Thank you for your take on punk rock. I myself have a hard time hearing post-’79 punk as punk, even though I enjoy some of it.

I’m commenting a lot here, but this is a topic near and dear to my heart and ears.

Last week I attended an event on campus featuring one of the campus a capella vocal groups. They performed Whitney Houston’s “I Wanna Dance With Somebody to Love,” which tickled me, because I purchased the 12″ single of it in ’87, when it was released. I proclaim it the best song of that year. Whatever. After the performance, I thanked the group and remarked that none of them were close to being born when it emerged. One of the students remarked, “Music transcends generations.” Bravo.

Fascinating! Good to see a strong showing for the 80s as the best decade across the generations, which is the correct answer of course.

I’m in my late 30s and I’m discovering more new music now than I have for a long time, probably since my mid 20s, and it’s thanks to how easy it is now (thanks to Spotify). We’re at a great time for that. To be honest, I’d be tempted to say these stats are less about discovery per se and more about the time one spends with music, and the emotional development you’re going through at the time. I’ll always love (most of) the music from my teens best because in those days I spent hours and hours with each album. It’s why people who grew up with pop punk and nu metal often still love it as adults even though it’s objectively the worst.

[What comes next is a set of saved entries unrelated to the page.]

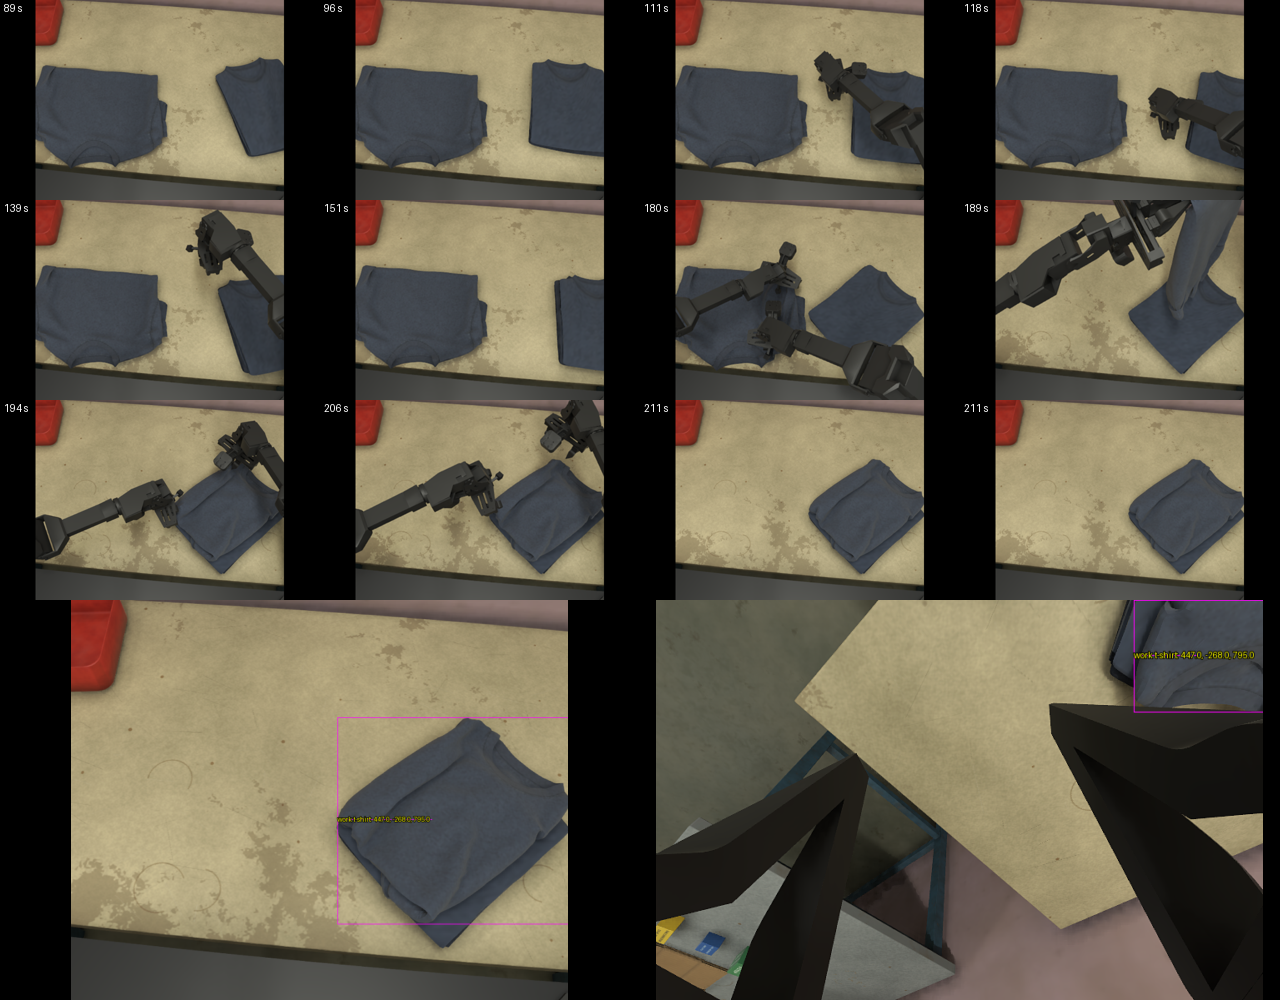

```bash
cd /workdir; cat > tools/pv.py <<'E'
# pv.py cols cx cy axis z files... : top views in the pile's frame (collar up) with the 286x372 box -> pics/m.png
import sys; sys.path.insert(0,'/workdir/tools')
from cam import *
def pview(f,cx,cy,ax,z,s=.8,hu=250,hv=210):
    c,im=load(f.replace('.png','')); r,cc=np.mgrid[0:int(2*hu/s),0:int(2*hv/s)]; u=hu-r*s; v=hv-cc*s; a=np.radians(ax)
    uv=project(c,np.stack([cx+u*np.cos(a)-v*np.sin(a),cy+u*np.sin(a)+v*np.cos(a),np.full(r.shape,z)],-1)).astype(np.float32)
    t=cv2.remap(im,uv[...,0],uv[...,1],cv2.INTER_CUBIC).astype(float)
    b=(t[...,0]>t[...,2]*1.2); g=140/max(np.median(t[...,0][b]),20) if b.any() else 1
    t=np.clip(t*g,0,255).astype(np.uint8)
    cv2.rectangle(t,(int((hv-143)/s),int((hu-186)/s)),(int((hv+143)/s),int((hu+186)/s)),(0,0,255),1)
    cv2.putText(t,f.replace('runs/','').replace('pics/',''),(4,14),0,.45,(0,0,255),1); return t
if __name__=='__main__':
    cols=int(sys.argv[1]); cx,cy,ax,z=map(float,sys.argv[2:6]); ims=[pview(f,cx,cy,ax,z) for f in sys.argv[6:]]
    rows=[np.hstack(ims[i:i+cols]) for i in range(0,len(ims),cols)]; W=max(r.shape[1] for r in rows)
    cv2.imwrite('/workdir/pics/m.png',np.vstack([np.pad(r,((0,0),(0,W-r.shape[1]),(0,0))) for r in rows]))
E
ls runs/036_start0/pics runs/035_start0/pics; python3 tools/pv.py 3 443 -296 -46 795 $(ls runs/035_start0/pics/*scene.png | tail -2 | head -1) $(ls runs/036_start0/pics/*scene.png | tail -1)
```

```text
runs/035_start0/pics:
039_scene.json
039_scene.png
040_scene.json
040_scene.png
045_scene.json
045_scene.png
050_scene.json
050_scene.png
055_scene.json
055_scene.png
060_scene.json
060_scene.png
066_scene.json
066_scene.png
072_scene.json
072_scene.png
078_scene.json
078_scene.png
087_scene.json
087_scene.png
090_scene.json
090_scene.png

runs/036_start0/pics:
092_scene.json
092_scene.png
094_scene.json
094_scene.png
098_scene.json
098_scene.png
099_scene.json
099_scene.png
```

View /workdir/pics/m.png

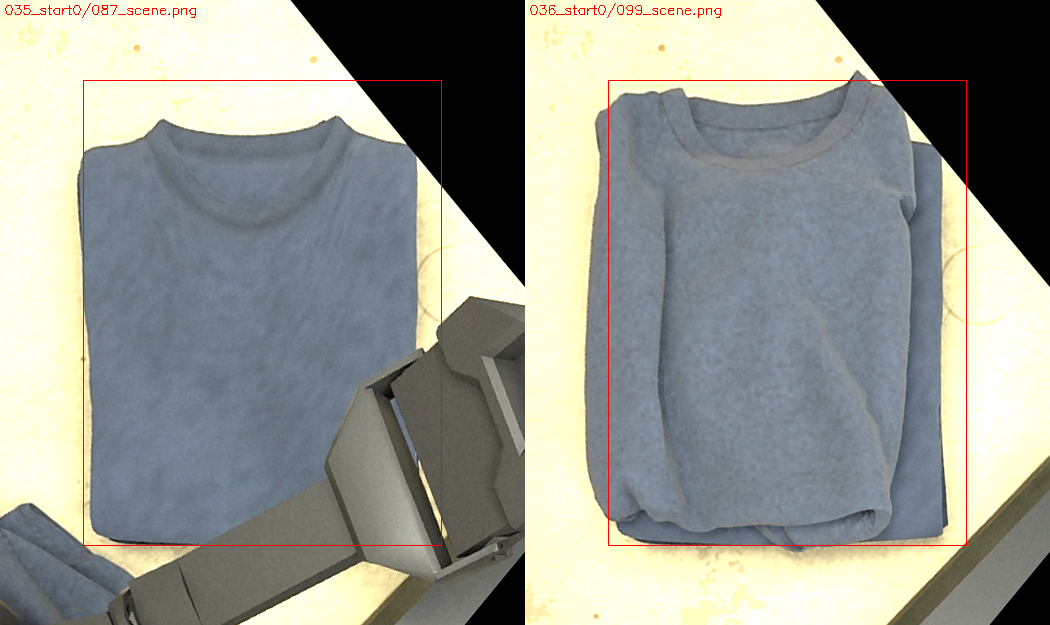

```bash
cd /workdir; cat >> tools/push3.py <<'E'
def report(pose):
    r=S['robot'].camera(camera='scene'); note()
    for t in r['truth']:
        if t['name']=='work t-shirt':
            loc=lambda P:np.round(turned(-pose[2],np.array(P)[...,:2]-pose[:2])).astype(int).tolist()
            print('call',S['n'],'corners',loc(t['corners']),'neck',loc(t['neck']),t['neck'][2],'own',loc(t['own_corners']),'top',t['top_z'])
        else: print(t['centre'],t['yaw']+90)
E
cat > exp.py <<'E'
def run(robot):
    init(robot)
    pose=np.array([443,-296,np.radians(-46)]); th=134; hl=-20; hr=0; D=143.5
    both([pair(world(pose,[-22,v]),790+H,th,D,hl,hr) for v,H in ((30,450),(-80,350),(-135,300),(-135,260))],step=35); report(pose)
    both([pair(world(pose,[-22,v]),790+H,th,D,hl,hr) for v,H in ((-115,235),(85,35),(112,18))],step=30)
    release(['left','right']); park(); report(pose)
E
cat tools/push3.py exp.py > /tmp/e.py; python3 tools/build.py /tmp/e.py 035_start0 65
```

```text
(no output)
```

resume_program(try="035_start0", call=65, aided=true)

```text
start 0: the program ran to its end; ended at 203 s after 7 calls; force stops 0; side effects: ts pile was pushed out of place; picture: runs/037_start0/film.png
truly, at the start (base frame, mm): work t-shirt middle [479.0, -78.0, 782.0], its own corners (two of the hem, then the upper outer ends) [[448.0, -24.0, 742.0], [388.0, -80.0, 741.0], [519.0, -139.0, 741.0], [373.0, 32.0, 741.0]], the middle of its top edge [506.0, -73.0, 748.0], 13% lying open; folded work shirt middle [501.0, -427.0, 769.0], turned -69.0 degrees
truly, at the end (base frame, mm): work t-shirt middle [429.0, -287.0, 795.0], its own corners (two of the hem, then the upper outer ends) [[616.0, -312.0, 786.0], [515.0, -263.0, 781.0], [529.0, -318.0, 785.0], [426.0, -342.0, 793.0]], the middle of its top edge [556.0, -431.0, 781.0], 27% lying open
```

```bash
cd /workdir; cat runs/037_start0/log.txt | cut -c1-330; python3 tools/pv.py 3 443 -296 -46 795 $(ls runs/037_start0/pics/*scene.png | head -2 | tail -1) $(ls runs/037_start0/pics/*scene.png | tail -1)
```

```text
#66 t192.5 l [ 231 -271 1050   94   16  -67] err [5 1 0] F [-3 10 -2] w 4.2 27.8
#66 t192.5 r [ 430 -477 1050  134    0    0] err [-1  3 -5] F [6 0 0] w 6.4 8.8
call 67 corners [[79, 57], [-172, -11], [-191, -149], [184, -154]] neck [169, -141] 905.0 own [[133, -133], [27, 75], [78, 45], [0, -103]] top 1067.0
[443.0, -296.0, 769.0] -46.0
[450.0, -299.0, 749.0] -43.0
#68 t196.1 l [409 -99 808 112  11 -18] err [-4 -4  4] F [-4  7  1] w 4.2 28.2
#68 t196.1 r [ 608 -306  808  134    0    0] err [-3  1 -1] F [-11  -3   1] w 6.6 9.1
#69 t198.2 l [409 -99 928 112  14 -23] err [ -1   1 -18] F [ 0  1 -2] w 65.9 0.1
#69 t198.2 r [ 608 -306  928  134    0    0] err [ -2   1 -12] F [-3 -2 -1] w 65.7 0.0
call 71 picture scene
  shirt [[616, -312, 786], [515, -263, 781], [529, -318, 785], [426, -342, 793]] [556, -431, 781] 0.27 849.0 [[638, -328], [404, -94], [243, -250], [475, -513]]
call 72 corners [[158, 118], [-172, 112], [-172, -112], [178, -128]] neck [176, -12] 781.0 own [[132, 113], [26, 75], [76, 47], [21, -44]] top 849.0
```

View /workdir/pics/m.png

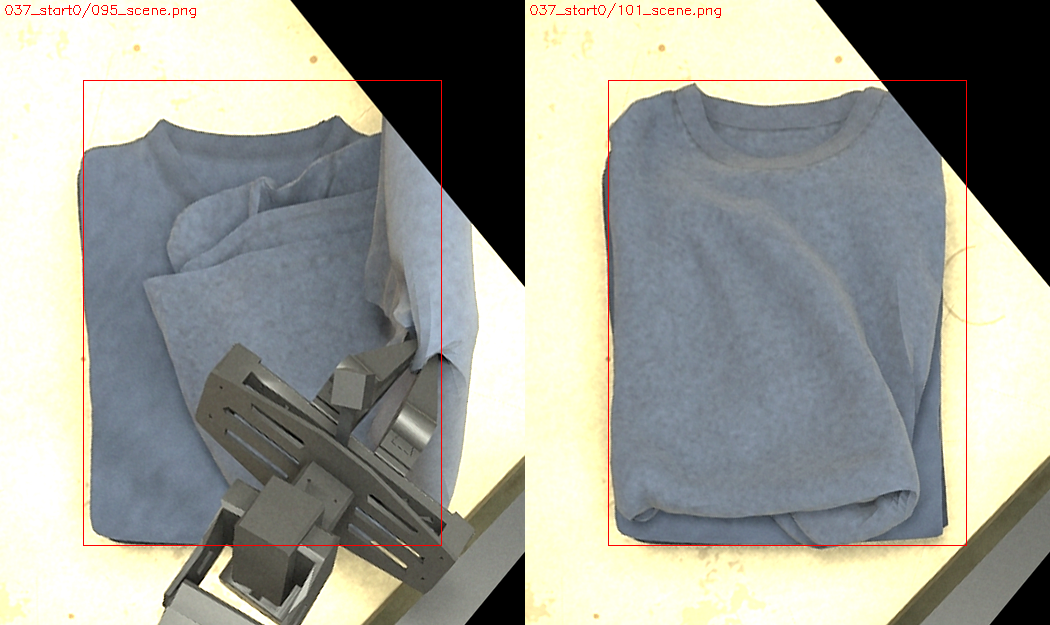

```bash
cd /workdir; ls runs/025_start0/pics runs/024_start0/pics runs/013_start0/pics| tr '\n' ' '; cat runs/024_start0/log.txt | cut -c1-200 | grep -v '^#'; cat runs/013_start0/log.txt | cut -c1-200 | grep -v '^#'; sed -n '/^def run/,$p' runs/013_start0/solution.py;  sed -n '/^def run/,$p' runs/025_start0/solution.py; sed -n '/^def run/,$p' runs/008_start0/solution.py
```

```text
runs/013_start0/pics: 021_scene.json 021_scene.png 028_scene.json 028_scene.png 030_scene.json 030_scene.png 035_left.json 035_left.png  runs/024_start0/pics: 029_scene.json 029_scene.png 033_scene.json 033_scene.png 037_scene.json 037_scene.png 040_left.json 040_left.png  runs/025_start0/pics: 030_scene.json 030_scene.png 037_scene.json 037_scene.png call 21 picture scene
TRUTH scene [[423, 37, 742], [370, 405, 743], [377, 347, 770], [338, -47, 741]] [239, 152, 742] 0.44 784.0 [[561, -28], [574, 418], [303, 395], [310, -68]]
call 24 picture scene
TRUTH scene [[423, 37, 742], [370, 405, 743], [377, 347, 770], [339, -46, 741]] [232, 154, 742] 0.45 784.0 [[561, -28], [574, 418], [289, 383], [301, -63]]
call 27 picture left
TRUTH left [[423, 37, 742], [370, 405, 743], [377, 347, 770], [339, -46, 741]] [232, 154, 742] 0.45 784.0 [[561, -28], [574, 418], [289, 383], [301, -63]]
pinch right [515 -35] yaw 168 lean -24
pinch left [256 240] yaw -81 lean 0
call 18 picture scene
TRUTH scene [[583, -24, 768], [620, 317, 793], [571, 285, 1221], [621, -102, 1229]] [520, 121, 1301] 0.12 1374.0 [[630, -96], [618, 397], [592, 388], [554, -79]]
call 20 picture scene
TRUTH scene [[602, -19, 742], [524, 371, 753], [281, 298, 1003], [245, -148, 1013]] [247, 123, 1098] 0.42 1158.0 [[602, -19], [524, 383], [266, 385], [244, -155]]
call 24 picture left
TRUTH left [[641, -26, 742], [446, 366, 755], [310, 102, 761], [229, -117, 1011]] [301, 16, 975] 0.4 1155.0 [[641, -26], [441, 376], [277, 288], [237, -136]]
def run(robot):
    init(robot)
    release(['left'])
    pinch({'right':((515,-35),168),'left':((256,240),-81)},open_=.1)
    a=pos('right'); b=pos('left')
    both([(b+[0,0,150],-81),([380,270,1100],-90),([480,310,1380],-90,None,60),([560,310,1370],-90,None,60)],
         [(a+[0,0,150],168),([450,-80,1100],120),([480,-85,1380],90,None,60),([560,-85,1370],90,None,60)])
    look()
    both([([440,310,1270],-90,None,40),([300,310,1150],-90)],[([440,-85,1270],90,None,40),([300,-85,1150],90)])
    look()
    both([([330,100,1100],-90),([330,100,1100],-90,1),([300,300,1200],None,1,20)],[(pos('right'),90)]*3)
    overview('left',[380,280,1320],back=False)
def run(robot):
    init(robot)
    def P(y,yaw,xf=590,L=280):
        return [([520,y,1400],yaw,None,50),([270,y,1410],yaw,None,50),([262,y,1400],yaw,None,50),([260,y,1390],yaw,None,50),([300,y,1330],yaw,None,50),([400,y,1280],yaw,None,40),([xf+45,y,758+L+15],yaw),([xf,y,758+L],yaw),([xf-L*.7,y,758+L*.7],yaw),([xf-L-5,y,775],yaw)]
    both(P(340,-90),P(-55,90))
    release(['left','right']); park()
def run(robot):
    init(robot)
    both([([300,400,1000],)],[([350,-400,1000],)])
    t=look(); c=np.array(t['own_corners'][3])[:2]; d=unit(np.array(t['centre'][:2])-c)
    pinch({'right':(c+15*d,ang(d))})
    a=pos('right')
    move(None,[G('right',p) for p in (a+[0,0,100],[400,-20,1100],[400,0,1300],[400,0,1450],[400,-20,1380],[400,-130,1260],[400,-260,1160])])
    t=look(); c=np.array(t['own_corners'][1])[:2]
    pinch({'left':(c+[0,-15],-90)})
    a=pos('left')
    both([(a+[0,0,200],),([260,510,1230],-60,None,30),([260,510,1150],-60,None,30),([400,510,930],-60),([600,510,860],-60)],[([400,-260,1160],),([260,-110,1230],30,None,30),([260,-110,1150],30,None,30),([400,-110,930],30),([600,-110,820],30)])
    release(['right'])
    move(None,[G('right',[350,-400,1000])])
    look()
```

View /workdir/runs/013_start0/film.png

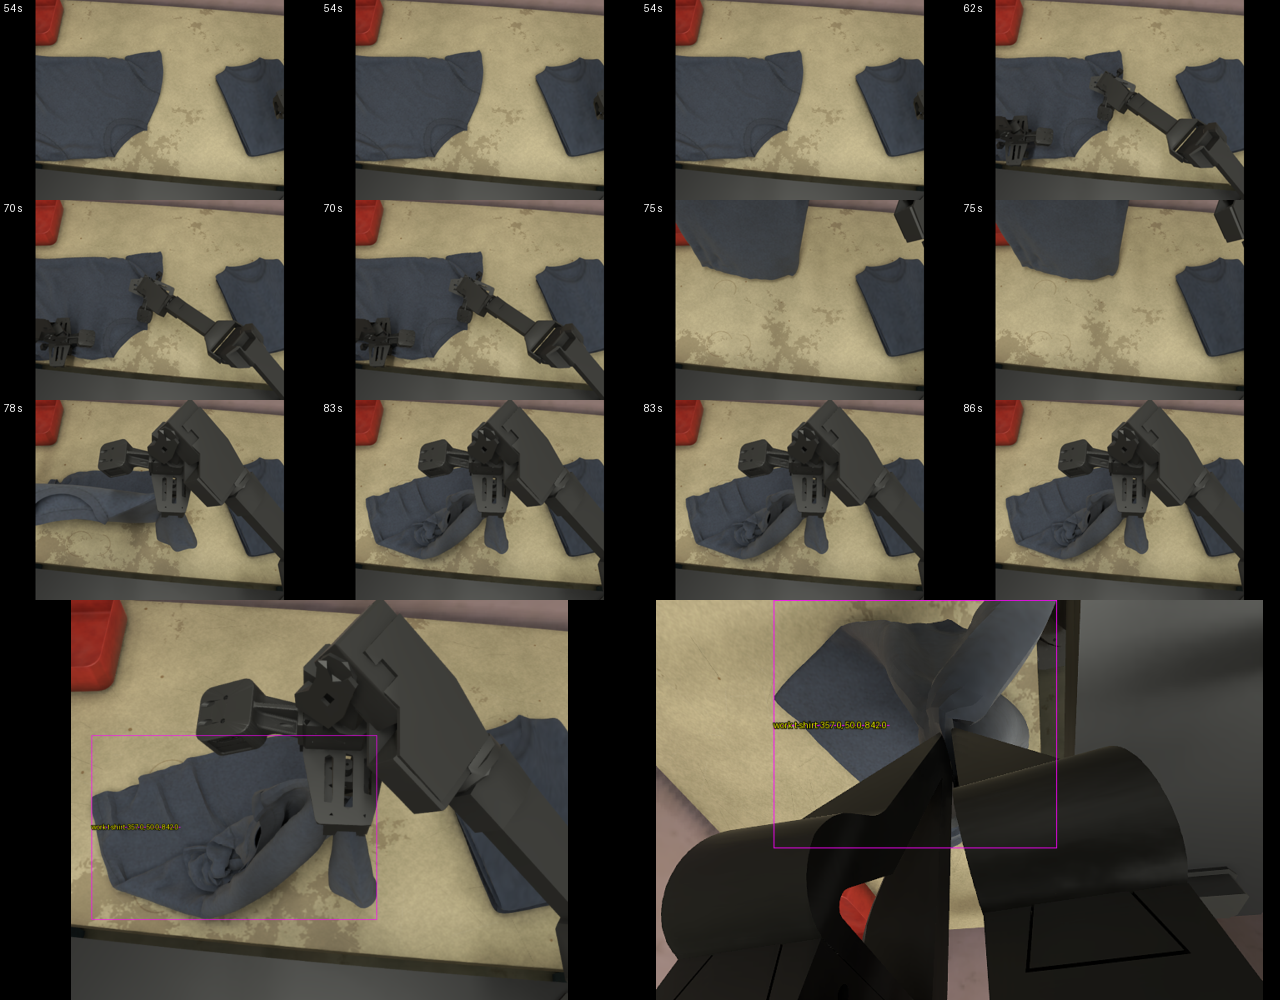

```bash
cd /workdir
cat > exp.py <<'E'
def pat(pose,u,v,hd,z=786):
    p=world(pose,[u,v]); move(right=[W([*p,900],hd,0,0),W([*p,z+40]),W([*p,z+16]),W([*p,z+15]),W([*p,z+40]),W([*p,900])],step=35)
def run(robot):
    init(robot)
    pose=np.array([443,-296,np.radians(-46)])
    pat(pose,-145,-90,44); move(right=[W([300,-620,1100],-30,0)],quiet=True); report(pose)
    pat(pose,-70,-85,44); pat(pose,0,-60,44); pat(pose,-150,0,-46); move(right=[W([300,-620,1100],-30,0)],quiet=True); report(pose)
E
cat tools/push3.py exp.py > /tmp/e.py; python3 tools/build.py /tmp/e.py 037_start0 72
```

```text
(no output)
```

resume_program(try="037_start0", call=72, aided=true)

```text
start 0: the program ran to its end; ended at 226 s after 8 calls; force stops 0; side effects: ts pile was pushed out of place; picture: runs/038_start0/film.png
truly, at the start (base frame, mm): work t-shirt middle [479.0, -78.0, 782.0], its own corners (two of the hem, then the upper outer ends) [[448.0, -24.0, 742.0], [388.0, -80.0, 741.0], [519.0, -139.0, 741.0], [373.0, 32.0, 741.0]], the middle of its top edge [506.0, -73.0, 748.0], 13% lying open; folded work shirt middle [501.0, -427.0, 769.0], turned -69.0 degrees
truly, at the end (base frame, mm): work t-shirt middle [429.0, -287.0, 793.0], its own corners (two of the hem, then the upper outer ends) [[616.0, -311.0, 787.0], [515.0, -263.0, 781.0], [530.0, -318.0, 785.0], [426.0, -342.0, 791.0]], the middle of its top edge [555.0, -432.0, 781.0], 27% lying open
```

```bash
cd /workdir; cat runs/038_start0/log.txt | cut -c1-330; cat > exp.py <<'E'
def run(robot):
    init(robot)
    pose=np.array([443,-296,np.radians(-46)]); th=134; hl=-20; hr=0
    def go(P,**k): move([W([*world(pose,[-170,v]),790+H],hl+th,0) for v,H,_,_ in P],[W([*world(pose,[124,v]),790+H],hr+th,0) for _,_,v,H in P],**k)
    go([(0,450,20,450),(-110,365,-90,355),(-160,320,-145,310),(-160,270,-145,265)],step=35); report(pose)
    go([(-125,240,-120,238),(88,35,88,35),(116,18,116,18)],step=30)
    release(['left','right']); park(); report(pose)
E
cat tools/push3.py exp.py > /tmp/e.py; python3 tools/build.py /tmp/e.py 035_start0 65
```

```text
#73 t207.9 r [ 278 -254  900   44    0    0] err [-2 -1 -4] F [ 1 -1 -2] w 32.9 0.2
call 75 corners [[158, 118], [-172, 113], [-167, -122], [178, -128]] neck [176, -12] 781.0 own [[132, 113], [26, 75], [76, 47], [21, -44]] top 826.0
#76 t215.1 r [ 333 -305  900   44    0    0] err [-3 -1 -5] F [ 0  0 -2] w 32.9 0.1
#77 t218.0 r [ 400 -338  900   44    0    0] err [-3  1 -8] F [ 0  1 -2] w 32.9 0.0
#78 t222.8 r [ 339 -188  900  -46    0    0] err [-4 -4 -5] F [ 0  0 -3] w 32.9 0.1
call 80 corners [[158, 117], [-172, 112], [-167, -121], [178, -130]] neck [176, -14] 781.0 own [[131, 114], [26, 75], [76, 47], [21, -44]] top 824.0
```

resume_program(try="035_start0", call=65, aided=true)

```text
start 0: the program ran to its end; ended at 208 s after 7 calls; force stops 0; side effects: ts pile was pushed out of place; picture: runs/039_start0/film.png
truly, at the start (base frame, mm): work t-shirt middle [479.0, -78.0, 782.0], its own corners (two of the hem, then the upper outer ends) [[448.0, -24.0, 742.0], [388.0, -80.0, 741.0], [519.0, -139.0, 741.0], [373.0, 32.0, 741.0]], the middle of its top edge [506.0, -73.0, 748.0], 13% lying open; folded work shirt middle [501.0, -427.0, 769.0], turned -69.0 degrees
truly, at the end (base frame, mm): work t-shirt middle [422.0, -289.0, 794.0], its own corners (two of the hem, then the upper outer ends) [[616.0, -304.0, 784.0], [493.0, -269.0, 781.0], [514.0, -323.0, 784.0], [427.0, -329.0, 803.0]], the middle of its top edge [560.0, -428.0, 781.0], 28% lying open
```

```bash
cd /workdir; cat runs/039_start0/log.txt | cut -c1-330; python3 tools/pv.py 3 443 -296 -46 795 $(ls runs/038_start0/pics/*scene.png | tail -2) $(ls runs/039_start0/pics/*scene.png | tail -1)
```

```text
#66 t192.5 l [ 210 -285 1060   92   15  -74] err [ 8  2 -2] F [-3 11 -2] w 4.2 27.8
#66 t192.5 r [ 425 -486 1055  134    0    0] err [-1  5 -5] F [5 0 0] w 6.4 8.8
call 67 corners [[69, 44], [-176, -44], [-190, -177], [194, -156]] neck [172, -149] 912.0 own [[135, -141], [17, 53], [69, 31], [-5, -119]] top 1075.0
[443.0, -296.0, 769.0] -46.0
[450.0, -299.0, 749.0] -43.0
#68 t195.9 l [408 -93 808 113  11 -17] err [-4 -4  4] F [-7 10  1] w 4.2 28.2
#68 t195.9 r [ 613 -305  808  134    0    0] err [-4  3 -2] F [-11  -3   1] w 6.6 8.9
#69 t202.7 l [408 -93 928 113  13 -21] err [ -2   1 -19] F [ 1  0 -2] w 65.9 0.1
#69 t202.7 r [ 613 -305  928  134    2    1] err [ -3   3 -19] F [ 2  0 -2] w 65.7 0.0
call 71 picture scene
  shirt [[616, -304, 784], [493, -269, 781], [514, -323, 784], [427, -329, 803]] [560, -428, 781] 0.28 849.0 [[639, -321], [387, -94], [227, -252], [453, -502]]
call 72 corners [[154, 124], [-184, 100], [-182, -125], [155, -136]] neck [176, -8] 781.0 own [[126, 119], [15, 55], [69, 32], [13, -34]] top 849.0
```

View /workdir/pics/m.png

Okay, now the commenters here have inspired me to do some self-reflection. In 2022, I reconnected with an old friend I hadn’t spoken with for nearly 40 years, and they asked me to send a couple playlists of my favorite music so they could catch up on what they’d might have missed. Looking at the two CD-length playlists, 40 songs total, it breaks down as follows:
1960s 7.5%
1970s 10%
1980s 10%
1990s 20%
2000s 27.5%
2010s 20%
2020s 5%

Given that I’m an early Gen-Xer, I should be much more rooted in the late 1970s, early 1980s, but as it turns out, I seem to have a preference for the 1990s, 2000s, and 2010s. Perhaps this represents my stunted development, or my outlier status as still being interested.

So it seems that those of us who really love music are in the minority!

We also shouldn’t forget the impact of the music our parent’s played to us as a kid. I’ve got an entire playlist on my spotify which is just “songs I used to listen to with mum and dad”, there are entire bands and genres I wouldn’t’ve really engaged with if mum and dad hadn’t played them when I was a kid, and they do have a special place in my heart. So the 00s and 10s have had the most impact on me, cus that’s when I grew up, but close behind is the 80s cus that’s the music that my parents listened to

Thanks for a great Friday post, David. It always amazes me how you come up with these!